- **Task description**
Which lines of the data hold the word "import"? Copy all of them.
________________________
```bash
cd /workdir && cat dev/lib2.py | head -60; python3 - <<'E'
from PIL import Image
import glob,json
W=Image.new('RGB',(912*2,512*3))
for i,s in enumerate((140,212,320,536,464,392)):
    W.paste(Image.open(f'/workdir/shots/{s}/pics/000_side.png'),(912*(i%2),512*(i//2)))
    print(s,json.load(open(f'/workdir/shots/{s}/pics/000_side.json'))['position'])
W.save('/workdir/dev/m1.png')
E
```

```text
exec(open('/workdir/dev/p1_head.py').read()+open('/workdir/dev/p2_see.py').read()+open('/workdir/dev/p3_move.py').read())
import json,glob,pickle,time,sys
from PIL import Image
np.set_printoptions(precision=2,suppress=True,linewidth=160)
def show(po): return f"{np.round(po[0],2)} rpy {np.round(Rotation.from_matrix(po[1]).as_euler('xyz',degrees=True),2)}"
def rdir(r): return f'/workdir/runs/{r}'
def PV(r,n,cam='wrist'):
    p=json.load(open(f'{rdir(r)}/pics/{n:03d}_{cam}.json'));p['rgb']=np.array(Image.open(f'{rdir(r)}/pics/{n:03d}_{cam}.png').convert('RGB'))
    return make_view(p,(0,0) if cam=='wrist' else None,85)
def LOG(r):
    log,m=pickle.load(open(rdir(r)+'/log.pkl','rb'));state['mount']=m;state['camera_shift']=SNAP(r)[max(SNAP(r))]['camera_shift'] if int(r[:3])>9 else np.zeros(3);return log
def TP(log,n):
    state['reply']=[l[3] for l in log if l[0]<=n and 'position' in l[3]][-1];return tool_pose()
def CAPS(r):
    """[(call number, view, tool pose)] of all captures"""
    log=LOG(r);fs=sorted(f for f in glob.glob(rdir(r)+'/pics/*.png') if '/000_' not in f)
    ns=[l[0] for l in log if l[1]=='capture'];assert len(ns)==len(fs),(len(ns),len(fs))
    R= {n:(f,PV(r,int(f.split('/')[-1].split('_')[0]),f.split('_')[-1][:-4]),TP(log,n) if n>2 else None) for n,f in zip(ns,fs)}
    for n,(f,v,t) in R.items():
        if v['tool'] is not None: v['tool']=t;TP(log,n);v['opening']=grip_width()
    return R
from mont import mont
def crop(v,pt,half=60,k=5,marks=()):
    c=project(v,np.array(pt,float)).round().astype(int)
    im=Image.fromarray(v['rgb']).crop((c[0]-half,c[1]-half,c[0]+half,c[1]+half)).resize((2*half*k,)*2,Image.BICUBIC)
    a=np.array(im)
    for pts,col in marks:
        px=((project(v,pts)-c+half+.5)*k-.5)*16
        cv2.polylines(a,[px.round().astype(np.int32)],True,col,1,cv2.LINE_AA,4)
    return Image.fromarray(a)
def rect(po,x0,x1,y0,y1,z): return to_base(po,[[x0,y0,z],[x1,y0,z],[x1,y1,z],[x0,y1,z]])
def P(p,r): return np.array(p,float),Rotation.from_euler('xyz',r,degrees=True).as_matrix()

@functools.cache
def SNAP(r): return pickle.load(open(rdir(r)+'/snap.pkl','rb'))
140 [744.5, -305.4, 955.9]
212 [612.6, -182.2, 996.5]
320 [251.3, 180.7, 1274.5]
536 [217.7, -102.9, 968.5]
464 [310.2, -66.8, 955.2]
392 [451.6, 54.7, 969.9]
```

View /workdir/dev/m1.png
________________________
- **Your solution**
from PIL import Image
import glob,json
import json,glob,pickle,time,sys
from PIL import Image
from mont import mont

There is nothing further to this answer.